'New' voting machines aren't
County gets used units from Nevada
Saturday, March 11, 2006
By Jerome L. Sherman, Pittsburgh Post-Gazette
It's a three-way trade involving Chicago, Las Vegas and Pittsburgh and almost $70 million.
But the commodity at the center of this web isn't a group of star athletes. It's voting machines, all manufactured by Sequoia Voting Systems Inc. of Oakland, Calif.
As part of the deal, Allegheny County is getting approximately 2,000 pre-owned, deeply discounted, electronic push-button machines from Clark County, Nev., where some units have been in use for almost 10 years.
The Nevada county, in turn, is getting about 4,000 almost-new touch-screen machines from Chicago and Cook County, Ill., which will then receive a brand new version of the touch-screen unit.
Larry Lomax, Clark County's registrar of voters, said Allegheny County voters had no reason to worry about the reliability of the machines they are getting, the AVC Advantage.
Unlike touch-screen models, which require voters to scroll through a ballot on an ATM-like computer module, the Advantage allows users to see the entire ballot at one time. They press buttons to make their choices.
"I think they'll like this," Mr. Lomax said. "I've had no complaints."
The cross-country exchange is part of a nationwide scramble to meet the stringent requirements of the Help America Vote Act, a law passed by Congress after Florida's 2000 election debacle.
Under the law, known as HAVA, many of Pennsylvania's 67 counties risk losing millions in federal aid if they don't upgrade their voting machinery by the state's May 16 primary election.
Although Allegheny County officials have not yet signed a contract with Sequoia, the elections board last month approved an $11.8 million purchase of 2,800 Advantages that will replace the county's lever machines, in use since the 1960s. A $12 million federal grant will cover the cost of the change.
County officials had considered a different deal at an almost identical price for new touch-screen machines from Diebold Inc., of North Canton, Ohio. But during a series of recent elections board meetings, voting rights activists and local computer experts slammed Diebold's record in other states and raised concerns about a former CEO's ties to the Republican Party.
New Sequoia Advantages would have cost almost $20 million. Instead, the county will buy machines that are four to 10 years old, many of them used in the Las Vegas area and others from Baltimore.
The company's contract with Allegheny County will include an option for a $2.4 million upgrade to completely new machinery in about two years, County Manager Jim Flynn said.
The Advantages will be thoroughly tested before each election, he said.
Sequoia, which has been in the voting machine business for more than a century, had to engineer the complex three-state swap to meet HAVA's tight deadlines.
"It works out well for everybody. It's a good trade," said Howard Cramer, the company's vice president of sales.
Clark County first purchased Advantages in 1996. Explosive population growth in Las Vegas compelled Mr. Lomax's department to keep buying more machines every two years.
After the 2000 census, the county's Spanish-speaking population reached a critical mass, legally requiring the use of bilingual ballots. Mr. Lomax found that Sequoia's Edge, a touch-screen machine resembling a bank ATM, could easily switch between Spanish and English display screens, an improvement over the Advantage.
The county's almost 800,000 registered voters have had the option of using either machine for the last several elections, and many preferred the Advantage, Mr. Lomax said. Now, for the sake of simplicity, the county is moving to a single system. About half of its 2,186 Advantages already have been shipped away by Sequoia.

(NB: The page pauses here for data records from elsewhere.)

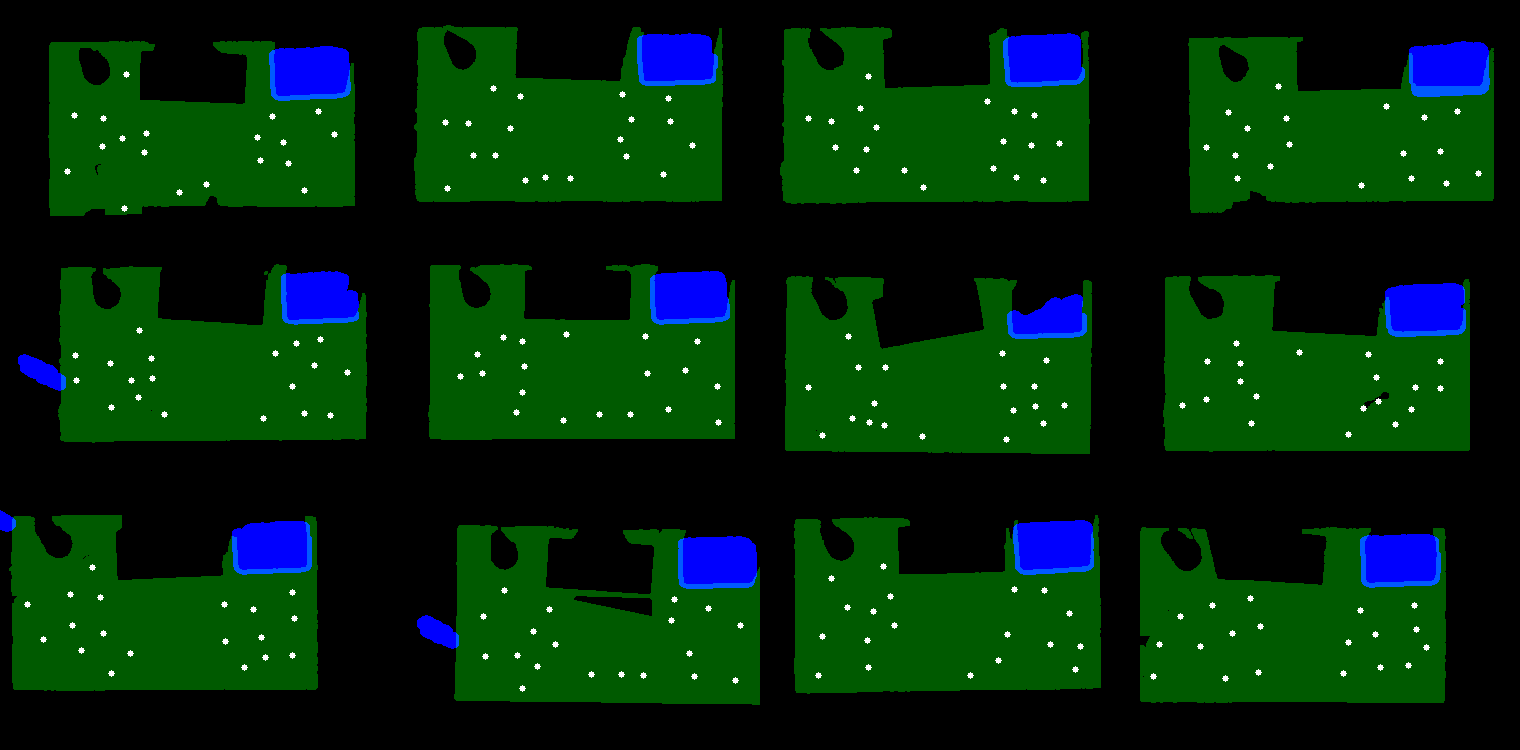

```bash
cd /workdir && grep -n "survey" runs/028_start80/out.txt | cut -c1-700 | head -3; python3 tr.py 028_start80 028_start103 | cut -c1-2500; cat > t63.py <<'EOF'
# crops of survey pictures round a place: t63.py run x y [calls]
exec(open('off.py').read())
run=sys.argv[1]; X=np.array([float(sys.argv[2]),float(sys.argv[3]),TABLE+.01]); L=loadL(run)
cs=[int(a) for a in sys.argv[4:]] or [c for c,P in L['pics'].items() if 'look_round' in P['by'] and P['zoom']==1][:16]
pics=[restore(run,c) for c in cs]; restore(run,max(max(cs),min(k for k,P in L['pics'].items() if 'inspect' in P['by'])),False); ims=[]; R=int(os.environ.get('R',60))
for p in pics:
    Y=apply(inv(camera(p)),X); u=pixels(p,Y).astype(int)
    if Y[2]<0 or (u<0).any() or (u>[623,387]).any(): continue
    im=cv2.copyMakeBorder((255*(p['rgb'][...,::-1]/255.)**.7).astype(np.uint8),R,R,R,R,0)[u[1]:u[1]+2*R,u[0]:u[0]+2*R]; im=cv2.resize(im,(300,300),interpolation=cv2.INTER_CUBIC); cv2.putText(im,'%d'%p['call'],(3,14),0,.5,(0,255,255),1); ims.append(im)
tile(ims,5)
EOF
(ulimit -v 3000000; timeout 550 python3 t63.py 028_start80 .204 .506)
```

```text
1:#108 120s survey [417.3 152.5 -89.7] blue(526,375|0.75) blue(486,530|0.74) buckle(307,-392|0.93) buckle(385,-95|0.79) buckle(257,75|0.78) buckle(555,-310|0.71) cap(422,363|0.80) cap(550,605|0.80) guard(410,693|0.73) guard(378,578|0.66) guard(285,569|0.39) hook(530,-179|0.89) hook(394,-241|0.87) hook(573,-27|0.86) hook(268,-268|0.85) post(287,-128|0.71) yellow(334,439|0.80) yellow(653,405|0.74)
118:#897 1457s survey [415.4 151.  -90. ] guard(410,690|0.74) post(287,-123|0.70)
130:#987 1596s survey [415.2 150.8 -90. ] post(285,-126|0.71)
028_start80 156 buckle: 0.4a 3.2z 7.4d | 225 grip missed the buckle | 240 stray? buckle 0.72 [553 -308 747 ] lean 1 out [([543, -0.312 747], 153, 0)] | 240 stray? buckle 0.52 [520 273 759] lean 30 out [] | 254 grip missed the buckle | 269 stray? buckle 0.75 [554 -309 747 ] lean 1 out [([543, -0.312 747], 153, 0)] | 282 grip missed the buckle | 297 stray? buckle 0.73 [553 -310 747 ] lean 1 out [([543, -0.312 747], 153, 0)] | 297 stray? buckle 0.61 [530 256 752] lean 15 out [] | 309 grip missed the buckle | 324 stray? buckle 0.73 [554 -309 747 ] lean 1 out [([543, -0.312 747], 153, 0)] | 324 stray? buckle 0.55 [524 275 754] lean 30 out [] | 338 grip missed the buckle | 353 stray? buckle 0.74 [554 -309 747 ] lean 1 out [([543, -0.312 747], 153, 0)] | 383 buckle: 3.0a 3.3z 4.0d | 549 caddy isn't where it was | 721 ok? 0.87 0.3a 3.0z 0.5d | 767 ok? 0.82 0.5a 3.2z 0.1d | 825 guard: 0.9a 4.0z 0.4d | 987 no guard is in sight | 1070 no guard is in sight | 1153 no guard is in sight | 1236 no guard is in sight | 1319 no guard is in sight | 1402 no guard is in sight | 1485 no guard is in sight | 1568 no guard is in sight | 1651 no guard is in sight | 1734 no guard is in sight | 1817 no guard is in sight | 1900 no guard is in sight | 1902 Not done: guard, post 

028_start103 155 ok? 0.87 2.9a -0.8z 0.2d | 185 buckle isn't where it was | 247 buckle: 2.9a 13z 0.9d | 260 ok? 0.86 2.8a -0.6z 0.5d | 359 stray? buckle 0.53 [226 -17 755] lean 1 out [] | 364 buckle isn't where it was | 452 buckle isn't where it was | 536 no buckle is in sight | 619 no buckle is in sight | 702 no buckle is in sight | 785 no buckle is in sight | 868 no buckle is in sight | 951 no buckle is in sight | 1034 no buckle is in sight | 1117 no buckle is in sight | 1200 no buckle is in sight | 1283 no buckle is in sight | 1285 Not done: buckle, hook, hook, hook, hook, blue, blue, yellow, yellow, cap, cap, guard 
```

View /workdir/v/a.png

More than 1,500 miles away, local officials in Chicago and Cook County are working furiously to prepare for a March 21 primary, the first without punch-card ballots in several decades.
Under an almost $54 million deal with Sequoia, the city and county will use a mixture of touch-screen machines and optical scanners, which read fill-in-the-bubble ballots. Sequoia will then ship about 4,000 touch-screen machines from Chicago to Nevada, which doesn't hold its primary until August.
Chicago and Cook County Sequoia's biggest customers in the country will then get the latest model of the Edge.
After the Chicago primary, Sequoia will turn much of its attention to preparing for Allegheny County's May primary.
Mr. Cramer said Advantages could start arriving here in several weeks. At that point, company and county officials could start training poll workers and educating voters about the new equipment.
First, however, Sequoia must modify the machines to make them accessible to handicapped voters, a HAVA requirement. Then the machines need to pass a state certification test in Harrisburg at the end of the month.
Not all of the Advantages were owned by Clark County, Mr. Cramer said. Several hundred units previously were used by Baltimore's board of elections.
Maryland recently compelled all of its local election departments to use one voting system.
Neal Jones, Baltimore's deputy director of elections, said he was sorry to see the Advantages go. The city had been using them since the 1990s.
"That's the best system there is," he said. "It's still good equipment. We would have kept using it."